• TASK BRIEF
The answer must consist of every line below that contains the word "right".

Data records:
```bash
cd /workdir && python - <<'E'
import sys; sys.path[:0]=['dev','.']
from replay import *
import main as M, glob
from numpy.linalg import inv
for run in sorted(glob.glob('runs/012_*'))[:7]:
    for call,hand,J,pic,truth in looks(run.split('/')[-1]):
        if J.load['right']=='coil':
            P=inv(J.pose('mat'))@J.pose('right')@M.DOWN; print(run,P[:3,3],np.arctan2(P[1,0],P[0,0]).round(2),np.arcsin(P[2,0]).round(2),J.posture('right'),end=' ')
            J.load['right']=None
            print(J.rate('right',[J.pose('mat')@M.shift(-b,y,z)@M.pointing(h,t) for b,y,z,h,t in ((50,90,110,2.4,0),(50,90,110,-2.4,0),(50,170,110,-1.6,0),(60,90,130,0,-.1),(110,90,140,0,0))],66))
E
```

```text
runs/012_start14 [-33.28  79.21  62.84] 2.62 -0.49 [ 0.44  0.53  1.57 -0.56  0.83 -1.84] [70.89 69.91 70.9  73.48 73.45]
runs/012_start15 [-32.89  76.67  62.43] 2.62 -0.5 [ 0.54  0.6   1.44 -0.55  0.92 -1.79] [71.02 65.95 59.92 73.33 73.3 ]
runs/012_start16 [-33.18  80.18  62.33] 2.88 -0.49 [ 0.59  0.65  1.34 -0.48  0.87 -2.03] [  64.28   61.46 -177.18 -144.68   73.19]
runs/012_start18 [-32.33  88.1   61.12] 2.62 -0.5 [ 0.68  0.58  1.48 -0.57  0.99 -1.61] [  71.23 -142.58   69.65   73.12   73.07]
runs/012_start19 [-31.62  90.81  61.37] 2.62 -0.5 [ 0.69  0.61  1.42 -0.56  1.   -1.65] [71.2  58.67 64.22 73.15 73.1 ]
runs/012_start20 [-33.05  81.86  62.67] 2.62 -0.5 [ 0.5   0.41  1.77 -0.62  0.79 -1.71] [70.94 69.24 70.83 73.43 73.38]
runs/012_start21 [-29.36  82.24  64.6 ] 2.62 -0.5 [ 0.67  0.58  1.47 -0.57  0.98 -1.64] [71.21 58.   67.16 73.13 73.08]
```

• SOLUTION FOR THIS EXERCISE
        if J.load['right']=='coil':
            P=inv(J.pose('mat'))@J.pose('right')@M.DOWN; print(run,P[:3,3],np.arctan2(P[1,0],P[0,0]).round(2),np.arcsin(P[2,0]).round(2),J.posture('right'),end=' ')
            J.load['right']=None
            print(J.rate('right',[J.pose('mat')@M.shift(-b,y,z)@M.pointing(h,t) for b,y,z,h,t in ((50,90,110,2.4,0),(50,90,110,-2.4,0),(50,170,110,-1.6,0),(60,90,130,0,-.1),(110,90,140,0,0))],66))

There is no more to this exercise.